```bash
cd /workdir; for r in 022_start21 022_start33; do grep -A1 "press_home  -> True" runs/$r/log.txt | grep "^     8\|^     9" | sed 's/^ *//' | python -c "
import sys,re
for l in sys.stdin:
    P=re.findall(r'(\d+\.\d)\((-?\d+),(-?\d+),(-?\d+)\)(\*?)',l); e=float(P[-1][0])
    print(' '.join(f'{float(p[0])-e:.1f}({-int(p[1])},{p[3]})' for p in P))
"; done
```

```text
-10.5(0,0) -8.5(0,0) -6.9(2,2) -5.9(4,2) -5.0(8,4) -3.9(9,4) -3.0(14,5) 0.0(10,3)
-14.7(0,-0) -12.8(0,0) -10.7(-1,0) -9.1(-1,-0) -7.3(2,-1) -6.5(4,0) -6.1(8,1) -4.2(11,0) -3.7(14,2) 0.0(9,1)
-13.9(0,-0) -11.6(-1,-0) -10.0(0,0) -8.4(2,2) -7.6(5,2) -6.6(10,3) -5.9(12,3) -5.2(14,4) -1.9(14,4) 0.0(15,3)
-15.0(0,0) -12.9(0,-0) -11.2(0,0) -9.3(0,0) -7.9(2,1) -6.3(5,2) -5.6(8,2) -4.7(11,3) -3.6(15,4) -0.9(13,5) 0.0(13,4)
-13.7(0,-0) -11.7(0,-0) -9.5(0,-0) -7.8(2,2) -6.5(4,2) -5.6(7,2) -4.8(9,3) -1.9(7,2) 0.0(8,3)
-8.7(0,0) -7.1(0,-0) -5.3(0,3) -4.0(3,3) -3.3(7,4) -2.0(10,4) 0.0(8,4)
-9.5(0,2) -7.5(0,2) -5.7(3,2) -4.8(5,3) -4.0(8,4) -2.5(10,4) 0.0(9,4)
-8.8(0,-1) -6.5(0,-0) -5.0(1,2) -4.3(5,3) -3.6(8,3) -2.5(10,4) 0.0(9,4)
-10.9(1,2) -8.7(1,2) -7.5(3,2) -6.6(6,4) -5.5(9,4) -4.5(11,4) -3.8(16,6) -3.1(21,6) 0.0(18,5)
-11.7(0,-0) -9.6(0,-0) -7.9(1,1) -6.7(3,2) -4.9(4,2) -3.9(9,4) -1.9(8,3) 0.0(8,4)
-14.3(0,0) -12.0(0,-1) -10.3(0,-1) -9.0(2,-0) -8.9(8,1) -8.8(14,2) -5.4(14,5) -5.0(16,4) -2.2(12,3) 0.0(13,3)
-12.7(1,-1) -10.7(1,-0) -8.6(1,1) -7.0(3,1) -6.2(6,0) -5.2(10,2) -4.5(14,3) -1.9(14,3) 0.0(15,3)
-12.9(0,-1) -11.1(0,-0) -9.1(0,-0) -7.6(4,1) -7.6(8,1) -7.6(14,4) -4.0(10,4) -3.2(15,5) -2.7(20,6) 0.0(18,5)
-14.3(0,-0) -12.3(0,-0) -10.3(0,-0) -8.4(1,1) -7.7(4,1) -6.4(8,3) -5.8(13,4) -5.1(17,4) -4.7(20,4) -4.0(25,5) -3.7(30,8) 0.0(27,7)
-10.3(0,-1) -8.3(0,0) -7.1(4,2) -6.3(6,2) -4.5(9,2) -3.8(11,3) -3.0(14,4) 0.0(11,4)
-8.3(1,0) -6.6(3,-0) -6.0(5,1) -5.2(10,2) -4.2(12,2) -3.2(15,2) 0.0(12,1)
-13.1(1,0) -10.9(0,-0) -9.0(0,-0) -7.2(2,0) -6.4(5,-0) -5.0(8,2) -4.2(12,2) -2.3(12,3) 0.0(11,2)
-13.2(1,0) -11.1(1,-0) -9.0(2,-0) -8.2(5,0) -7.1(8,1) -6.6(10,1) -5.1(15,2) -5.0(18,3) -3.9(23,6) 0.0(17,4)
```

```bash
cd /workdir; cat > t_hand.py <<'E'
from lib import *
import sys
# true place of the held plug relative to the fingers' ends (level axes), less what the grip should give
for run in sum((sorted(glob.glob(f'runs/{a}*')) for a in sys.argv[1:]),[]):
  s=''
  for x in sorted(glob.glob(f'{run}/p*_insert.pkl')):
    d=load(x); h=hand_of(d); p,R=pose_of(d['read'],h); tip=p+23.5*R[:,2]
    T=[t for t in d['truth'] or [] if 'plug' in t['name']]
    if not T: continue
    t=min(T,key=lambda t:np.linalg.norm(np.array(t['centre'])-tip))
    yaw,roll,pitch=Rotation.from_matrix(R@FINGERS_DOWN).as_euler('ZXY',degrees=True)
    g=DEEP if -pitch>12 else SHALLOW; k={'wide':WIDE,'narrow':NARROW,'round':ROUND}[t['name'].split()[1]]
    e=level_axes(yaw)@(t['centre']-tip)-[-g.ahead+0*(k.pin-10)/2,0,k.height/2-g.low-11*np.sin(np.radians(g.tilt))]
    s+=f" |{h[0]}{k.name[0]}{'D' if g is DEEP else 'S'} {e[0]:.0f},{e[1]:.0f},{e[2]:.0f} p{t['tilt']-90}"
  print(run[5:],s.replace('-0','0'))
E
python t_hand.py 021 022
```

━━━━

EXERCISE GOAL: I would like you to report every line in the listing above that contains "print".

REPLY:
    print(' '.join(f'{float(p[0])-e:.1f}({-int(p[1])},{p[3]})' for p in P))
  print(run[5:],s.replace('-0','0'))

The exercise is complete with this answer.